Settimana volatile per i Mercati: saliscendi delle Borse, tassi in salita
MERCATO AZIONARIO
Settimana di volatilità per le borse in un’ottava dove si sono addensate notizie provenienti da diverse aree geografiche: da un lato il continente asiatico con l’affaire China Evergrande, dall’altra il newsflow legato alla riunione periodica della banca centrale americana. E’ stato soprattutto il primo tema a portare della volatilità sui mercati azionari, con l’indice S&P 500 che, dal top di quota 4.550, in circa tre settimane, ha stornato di circa il 5% (minimo a 4.306).
La sollecitazione dei supporti classifica quindi, per il momento, lo storno sulla falsariga di quanto avvenuto nei mesi scorsi, andando a correggere una parte di quanto realizzato con il recente andamento positivo.

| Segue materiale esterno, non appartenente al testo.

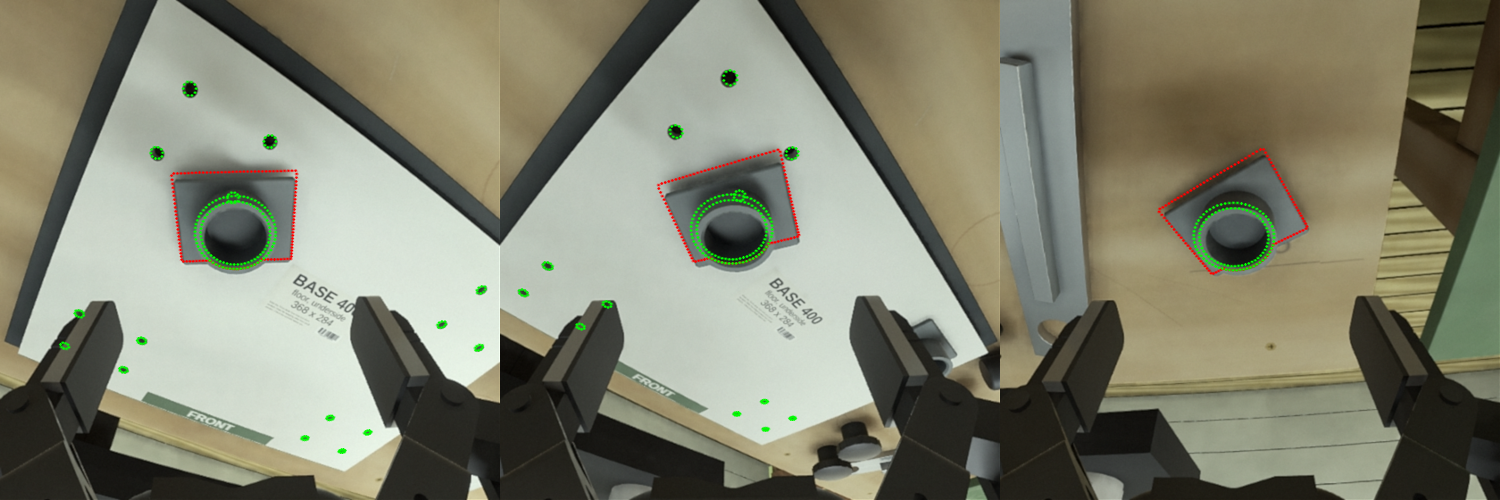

Dalla Cina le notizie arrivate via via sui mercati hanno effettivamente avuto un impatto che era già stato anticipato nelle chiusure deboli del venerdì precedente a Wall Street. Nella prima seduta della settimana, infatti, gli operatori si sono resi conto del rischio concreto di una implosione del colosso immobiliare Evergrande e dei suoi 300 miliardi di debiti da onorare.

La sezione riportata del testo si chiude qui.